Anastasie bondit, marchant nerveusement dans la pièce. Elle n’aimait pas les conflits, mais refusait d’être exploitée.
« L’an dernier, avec ma mère, rappelle-toi, nous avons alterné pour les repas, le ménage, les massages. C’était épuisant ! »
« Je sais, mon amour, » répondit Gennadi chaleureusement. « C’est pour ça que je suis sûr que tu peux le faire. J’ai dit à Nina et Artiom que ma femme est une perle, presque une aide-soignante professionnelle. »
Cette remarque fit monter la colère d’Anastasie. Ainsi, voilà comment son mari la voyait ? Et sa famille approuvait joyeusement ce rôle ?
« Non, mon amour, je ne suis pas une aide-soignante ! » souffla-t-elle. Olga n’est pas ma mère, et elle a ses trois enfants : toi, Nina et Artiom. Et Artiom a une femme !
« Anastasie, mais voyons, » s’exclama Gennadi. « Nous ne pourrons pas aider maman si nous ne prenons pas cette responsabilité. Le médecin a dit que beaucoup dépend de nous. »

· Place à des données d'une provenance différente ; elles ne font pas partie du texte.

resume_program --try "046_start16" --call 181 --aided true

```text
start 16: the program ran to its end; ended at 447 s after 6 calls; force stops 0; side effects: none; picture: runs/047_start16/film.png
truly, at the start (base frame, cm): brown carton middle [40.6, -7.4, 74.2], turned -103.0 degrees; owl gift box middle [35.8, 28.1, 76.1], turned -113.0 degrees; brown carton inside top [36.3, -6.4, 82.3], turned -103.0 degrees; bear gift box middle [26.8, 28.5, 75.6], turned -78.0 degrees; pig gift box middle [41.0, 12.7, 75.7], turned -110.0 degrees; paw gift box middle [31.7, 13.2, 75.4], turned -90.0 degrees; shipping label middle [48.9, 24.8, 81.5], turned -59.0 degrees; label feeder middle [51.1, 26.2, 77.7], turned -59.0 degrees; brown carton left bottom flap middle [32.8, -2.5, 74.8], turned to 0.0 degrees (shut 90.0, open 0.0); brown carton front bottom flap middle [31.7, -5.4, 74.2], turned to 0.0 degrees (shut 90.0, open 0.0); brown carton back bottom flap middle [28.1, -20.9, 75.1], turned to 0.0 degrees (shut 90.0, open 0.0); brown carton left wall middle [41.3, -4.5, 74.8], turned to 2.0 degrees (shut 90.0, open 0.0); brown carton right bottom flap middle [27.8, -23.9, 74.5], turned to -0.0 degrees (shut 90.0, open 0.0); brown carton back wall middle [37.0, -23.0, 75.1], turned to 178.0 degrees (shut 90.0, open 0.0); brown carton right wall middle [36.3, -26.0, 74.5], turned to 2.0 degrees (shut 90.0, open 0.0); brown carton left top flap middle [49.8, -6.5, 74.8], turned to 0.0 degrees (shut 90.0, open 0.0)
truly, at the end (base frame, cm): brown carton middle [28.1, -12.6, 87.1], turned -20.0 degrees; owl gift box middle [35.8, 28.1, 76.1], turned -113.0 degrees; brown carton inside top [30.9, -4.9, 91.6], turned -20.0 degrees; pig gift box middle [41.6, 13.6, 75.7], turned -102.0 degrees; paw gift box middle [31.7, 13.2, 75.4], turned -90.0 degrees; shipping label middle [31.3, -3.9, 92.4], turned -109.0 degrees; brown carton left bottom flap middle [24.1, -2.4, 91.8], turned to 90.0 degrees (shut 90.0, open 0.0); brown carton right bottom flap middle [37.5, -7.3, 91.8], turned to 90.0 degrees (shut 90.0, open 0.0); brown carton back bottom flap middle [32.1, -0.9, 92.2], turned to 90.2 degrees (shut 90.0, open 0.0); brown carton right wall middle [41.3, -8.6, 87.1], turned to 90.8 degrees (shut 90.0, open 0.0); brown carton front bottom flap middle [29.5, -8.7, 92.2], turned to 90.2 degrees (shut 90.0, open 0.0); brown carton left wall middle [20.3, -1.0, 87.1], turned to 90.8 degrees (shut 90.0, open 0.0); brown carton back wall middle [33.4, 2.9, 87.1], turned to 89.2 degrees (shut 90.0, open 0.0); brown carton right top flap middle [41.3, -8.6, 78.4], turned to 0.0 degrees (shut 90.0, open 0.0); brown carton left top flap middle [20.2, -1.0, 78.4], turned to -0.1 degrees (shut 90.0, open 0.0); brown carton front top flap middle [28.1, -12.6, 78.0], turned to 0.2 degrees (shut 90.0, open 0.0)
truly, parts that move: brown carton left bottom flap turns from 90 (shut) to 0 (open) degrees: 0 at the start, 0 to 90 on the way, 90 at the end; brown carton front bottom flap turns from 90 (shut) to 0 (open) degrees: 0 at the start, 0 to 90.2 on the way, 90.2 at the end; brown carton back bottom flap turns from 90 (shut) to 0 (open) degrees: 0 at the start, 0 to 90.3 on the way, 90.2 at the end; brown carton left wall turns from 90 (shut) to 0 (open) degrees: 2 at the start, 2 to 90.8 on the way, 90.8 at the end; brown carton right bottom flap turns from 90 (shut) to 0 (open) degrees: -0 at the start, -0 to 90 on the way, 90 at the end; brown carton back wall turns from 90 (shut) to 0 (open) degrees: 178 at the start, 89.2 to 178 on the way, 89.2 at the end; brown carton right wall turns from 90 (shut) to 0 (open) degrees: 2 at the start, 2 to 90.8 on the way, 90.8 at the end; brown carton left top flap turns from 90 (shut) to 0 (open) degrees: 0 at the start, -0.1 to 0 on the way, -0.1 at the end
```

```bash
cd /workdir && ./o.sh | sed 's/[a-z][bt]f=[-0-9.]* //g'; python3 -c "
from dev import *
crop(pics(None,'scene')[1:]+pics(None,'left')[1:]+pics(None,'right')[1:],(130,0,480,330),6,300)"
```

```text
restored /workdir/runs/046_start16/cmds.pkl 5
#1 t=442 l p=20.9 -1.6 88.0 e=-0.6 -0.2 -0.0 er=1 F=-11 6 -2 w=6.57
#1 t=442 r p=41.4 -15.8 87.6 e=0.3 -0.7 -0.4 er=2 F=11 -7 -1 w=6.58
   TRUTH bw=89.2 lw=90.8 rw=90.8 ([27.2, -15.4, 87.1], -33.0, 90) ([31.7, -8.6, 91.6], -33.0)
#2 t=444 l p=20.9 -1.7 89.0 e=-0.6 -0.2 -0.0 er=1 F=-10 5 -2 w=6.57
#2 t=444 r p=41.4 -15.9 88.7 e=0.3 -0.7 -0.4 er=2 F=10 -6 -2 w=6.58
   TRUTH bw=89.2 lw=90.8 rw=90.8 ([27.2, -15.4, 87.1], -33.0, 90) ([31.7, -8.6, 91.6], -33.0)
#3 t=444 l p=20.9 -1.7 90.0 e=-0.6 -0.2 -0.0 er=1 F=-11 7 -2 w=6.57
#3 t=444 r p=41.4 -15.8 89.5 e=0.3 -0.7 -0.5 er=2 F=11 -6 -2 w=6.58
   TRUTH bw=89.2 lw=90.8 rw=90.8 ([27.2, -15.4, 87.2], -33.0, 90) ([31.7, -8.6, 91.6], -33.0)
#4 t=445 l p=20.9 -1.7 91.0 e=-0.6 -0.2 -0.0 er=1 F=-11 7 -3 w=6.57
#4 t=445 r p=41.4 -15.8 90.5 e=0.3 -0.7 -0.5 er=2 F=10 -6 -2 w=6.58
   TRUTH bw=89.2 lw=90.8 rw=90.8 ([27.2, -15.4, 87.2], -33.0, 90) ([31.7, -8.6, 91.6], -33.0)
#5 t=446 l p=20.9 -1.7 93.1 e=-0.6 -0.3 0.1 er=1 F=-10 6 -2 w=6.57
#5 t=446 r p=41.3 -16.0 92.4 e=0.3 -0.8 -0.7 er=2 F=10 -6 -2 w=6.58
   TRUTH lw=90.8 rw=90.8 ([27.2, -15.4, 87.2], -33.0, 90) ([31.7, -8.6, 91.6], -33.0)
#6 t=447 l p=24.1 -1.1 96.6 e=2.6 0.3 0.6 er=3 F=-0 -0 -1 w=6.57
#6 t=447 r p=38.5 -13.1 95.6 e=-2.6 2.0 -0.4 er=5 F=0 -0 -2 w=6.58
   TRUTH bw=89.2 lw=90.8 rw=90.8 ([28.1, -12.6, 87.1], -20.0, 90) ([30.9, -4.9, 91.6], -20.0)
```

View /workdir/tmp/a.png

« De vous, répondit-elle, pas de moi ! »
Gennadi secoua la tête, incrédule :
« Je ne m’attendais pas à tant d’indifférence ! Nina a un fils de dix ans, elle doit l’aider avec les devoirs et travaille elle-même. Artiom et Larissa ont aussi des enfants. »
« Je travaille moi aussi, » rappela Anastasie. « Et n’oublie pas notre fils Vanya ! »
« Je n’ai rien oublié, » marmonna Gennadi, visiblement irrité.
Il tenta de la culpabiliser, rappelant que sa mère avait un estomac fragile et qu’Anastasie était la mieux placée pour préparer un bouillon frais.
« Nina et Larissa s’en sortiront très bien, » assura-t-elle. « Pour toi et Artiom, je vous imprimerai les recettes. Vous pourrez gérer ! »
Anastasie était en colère. Lorsque sa mère revint de l’hôpital, elle et sa sœur prirent soin d’elle sans discuter.
Dans la famille de Gennadi, la situation était différente.
« Écoute, mon amour, » dit Gennadi fatigué de débattre, « Artiom et Nina ont tout discuté, aucun problème ! Et toi, tu brises nos plans ! »
« Dommage si je brise, » répondit lentement Anastasie. « Mais vous ne m’avez pas consultée ! »
« Il n’y avait rien à discuter ! » protesta Gennadi. « Ils ont des enfants, un travail. Toi, en plus, tu auras bientôt des vacances. »
Anastasie sourit tristement. Elle rêvait de passer deux semaines avec son fils, à la campagne ou au Caucase, et de visiter la maison de sa mère.
« Le Caucase, la maison de maman… » dit Gennadi avec un léger mépris.
– Non, mon amour, je ne suis pas une aide-soignante ! murmura Anastasie entre ses dents.